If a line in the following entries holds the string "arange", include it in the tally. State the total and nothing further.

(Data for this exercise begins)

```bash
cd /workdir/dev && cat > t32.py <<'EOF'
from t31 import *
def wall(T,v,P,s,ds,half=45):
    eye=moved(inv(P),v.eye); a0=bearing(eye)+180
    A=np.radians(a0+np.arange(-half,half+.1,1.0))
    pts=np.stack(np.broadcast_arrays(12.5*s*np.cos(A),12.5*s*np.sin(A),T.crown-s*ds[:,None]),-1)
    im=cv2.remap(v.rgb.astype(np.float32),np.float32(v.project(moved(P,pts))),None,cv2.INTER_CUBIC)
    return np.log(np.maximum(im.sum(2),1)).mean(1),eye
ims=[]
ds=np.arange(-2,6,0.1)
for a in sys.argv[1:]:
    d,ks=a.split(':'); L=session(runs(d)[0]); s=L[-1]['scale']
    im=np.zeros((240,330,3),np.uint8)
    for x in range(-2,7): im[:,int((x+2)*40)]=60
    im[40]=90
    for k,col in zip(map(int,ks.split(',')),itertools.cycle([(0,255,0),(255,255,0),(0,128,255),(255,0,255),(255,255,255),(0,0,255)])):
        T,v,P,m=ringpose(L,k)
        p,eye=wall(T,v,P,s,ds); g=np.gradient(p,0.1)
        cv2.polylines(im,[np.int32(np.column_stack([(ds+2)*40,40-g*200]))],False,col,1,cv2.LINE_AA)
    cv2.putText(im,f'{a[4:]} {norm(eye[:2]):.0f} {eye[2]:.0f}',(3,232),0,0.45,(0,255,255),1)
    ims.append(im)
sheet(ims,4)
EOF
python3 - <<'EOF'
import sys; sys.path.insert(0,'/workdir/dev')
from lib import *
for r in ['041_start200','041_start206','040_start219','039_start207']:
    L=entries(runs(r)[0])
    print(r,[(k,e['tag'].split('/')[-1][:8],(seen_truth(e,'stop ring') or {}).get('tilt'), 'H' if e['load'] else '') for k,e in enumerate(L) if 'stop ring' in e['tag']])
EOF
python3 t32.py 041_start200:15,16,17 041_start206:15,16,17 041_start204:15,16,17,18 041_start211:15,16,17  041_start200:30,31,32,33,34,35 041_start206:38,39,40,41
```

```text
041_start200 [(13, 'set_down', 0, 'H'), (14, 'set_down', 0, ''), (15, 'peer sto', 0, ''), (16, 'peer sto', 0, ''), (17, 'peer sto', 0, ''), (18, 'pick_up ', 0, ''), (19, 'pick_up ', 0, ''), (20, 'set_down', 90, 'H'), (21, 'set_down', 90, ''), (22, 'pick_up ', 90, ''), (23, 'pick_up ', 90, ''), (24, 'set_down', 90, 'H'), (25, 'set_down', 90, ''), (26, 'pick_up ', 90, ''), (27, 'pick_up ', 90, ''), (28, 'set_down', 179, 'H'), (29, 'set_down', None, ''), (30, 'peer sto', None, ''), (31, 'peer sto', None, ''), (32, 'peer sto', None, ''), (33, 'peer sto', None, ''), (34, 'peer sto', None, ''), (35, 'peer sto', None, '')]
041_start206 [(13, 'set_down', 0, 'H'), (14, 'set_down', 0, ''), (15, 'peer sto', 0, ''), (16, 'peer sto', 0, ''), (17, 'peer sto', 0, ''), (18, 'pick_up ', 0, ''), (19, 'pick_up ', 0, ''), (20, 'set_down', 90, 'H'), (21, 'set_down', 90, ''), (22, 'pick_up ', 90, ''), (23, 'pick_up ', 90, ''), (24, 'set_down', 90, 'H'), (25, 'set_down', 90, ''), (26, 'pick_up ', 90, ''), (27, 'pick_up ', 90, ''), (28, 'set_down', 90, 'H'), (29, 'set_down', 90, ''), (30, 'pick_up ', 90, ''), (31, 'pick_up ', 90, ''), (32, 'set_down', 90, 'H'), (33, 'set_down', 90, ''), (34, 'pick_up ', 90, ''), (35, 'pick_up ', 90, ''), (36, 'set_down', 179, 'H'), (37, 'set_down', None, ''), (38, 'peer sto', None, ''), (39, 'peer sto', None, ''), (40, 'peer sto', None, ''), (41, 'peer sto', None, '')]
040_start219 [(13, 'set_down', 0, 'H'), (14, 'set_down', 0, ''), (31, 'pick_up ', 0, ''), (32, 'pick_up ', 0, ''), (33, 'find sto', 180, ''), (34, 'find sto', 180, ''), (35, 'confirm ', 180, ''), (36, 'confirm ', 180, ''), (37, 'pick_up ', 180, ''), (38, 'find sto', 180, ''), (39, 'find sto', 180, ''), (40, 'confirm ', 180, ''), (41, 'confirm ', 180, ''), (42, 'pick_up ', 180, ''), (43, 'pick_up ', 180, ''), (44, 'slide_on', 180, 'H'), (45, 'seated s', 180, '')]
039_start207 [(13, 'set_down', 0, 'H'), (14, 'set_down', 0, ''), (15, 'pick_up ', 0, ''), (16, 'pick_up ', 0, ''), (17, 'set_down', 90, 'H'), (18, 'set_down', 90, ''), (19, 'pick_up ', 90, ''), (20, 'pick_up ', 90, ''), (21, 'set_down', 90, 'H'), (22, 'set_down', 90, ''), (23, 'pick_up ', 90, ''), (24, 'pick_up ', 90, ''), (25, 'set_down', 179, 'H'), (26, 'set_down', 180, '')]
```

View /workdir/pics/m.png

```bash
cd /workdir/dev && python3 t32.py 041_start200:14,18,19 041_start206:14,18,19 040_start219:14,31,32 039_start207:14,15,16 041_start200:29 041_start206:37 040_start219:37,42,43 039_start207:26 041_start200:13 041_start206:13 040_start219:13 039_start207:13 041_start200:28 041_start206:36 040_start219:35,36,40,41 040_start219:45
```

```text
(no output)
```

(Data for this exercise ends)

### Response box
2